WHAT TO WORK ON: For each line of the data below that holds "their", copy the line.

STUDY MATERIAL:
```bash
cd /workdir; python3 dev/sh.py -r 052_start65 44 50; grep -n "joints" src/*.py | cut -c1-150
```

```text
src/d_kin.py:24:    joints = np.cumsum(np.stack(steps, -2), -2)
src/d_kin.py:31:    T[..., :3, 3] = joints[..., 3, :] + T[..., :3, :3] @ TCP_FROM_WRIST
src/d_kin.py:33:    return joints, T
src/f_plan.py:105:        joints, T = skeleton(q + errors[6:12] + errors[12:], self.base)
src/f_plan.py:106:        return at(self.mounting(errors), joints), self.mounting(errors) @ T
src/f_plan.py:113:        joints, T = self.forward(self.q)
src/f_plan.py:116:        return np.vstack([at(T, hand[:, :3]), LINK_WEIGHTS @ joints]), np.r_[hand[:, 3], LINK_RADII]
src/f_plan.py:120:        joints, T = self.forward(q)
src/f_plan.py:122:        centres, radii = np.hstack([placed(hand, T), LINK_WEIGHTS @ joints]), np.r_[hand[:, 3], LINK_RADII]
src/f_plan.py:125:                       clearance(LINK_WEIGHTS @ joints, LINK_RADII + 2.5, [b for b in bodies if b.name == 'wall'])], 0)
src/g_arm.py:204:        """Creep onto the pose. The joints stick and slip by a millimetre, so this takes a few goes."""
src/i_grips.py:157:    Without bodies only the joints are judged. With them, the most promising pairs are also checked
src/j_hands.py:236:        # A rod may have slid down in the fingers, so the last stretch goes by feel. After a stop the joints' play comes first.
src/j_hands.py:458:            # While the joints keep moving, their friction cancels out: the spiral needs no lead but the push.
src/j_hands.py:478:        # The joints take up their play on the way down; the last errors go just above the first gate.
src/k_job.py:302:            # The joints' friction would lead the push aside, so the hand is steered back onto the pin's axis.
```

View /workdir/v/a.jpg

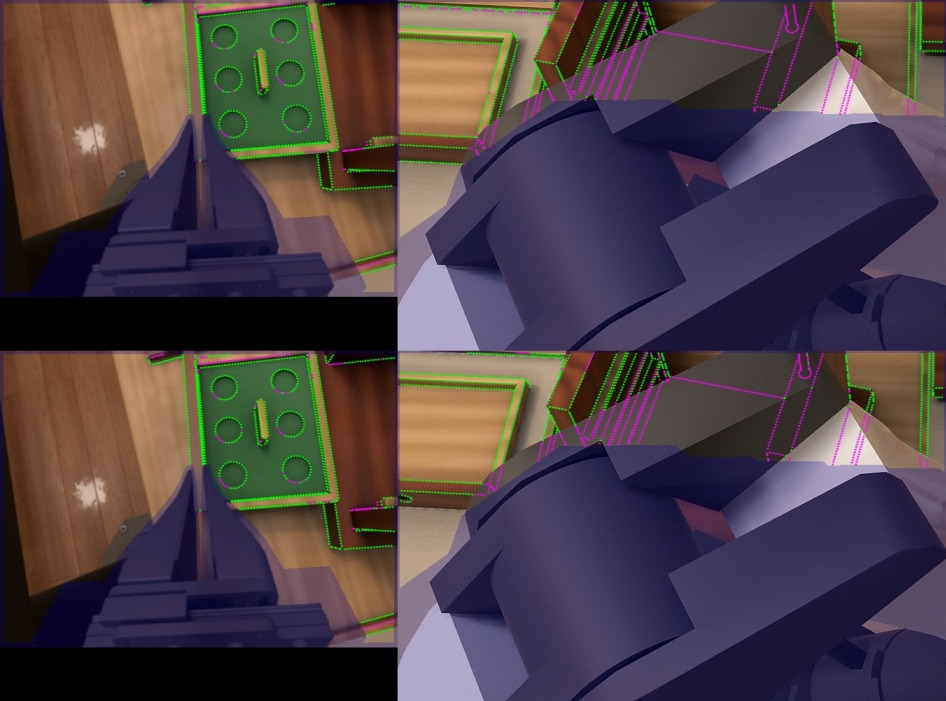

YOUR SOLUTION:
src/j_hands.py:458:            # While the joints keep moving, their friction cancels out: the spiral needs no lead but the push.
src/j_hands.py:478:        # The joints take up their play on the way down; the last errors go just above the first gate.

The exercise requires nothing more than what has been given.